A
principios del siglo XVI los Gremios de artesanos comienzan a encontrarse sin
chiquillos que se incorporen a sus diferentes oficios. La causa está motivada
porque hasta el momento los aprendices entraban en los talleres sin disfrutar de
ninguna clase de sueldo. Y como en aquella época cualquier ayuda era
imprescindible para la supervivencia de una familia, los padres empleaban a sus
hijos en oficios más rentables y más productivos.
Para
hacer frente a este gran contratiempo que deja al maestro sin la más básica
ayuda y al oficio sin posibilidades de continuidad, los Gremios se reúnen y
deciden regularizar el oficio de aprendiz dotándole de sueldo y de otros muchos
beneficios. Es decir, subscriben un documento donde el sueldo y las obligaciones
son iguales para todos los aprendices en la mayoría de los lugares de la península
ibérica, pero dejan libertad para que el vestuario sea, si no igual, sí
aproximado al estilo de vestir de la región que se habita.
En
el Reino de Murcia, el documento subscrito dice que el aprendiz de un carpintero
debe ser equipado por su maestro del siguiente vestuario: un ferruelo, 
un sayo, un zaragüel, dos camisas, dos pares de zapatos de cordobán y
un sombrero de fieltro.

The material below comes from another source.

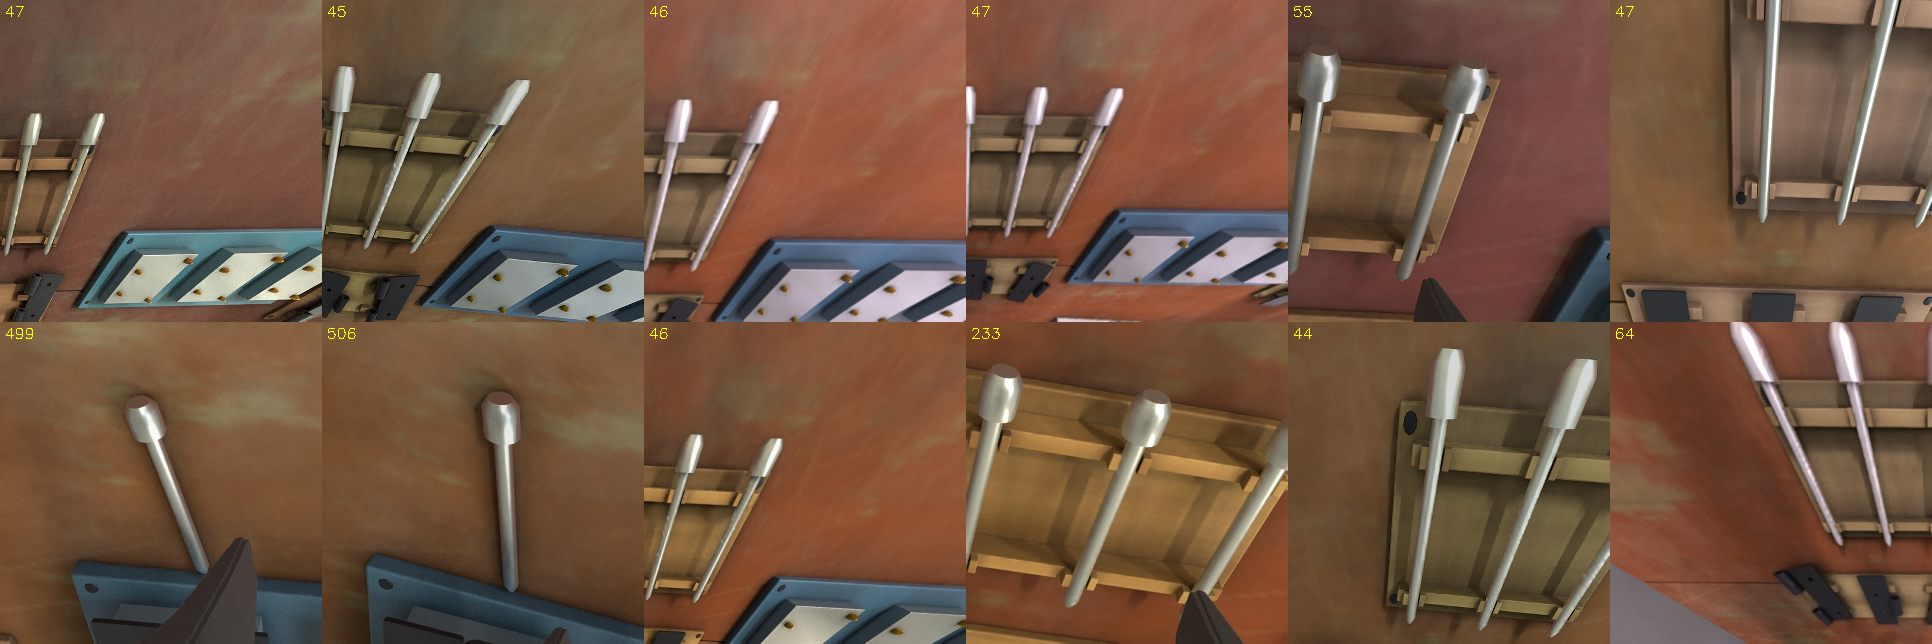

El ferruelo era una capa corta que llevaba un
cuello grande y vuelto sobre la espalda, hombros y pecho que se llamaba valona;
el sayo era una especie de casaca hueca, largo y sin botones; el zaragüel
unos calzones anchos y sin bragas, que sujetaban con una correa a la que
llevaban prendida un escarel para enganchar la espada.
Y
debe recibir igualmente de su maestro o patrón en calidad de préstamo, un cajón
con las siguientes herramientas: una azuela, una sierra, una escuadra, una
barrena, una juntera (garlopa), un cepillo, un formón, un compás, un martillo
y una cantidad prefijada de clavos.
El
maestro pagará al aprendiz 300 reales por el trabajo de un año, que no era un
sueldo precisamente escaso, pues un real de plata tenía el valor de 34 maravedíes,
o sea, 10.200 maravedíes al año. Se hará cargo de su manutención y le dará
albergue en su casa, y si el aprendiz enferma, el maestro estará obligado a
prestarle la debida asistencia médica mandándolo al hospital si el mal se
agrava.
Pero para
recibir todas estas mercedes, el aprendiz tendrá que observar las siguientes
obligaciones: Cumplir bien y fielmente todos sus deberes; servir con honradez y
disciplina las tareas que le sean asignadas; aprovechar todas las horas de luz
del día, pues bastantes fiestas hay al año para no aprovechar las horas de luz
en los días de trabajo; desempeñar su trabajo poniendo en él todo su esmero y
escrupulosidad, cuidando de no desperdiciar los clavos, de no malograr los filos
de las herramientas y de no rajar ni astillar la madera. Además de todas estas
obligaciones, el aprendiz también se ha de comprometer a acompañar a la mujer
del maestro cuando ésta salga de casa. Esto se hacía porque en aquellos
tiempos las mujeres que andaban solas por las calles eran muy vulnerables. Les
robaban fácilmente los dineros que llevaban para la compra, e incluso, a veces,
la compra misma.
El tiempo
de aprendizaje estaba determinado en dos años, pero si el maestro juzgaba que
el aprendiz no estaba suficiente preparado, podía alargarlo hasta tres, cuatro
o cinco años; pero en ningún caso más de cinco años. De tal forma que si en
este periodo de tiempo no hubiera el aprendiz profundizado suficientemente en el
arte de la carpintería a juicio de su maestro, para comprobar la supuesta
ineptitud del discípulo o, en caso contrario, los intereses del propietario del
taller, que pagando los honorarios de aprendiz podía disfrutar de un un
oficial, el discípulo tenía que ser trasladado a otro taller de relacionadas
características, donde comprobarían, bajo palabra de honor y durante otro año,
la torpeza o destreza del aprendiz de carpintero.
Después de
este periodo de aprendizaje, el meritorio era ascendido a oficial. Y desde este
momento dejaba de vivir a cuenta del patrón. Tenía que comprarse la ropa,
buscarse casa, casarse o ir a comer a tabernas; y lo único que poseía en
usufructo y que todavía seguía siendo del maestro, era la caja de herramientas
que tenía que seguir cuidando como si fueran las suyas propias.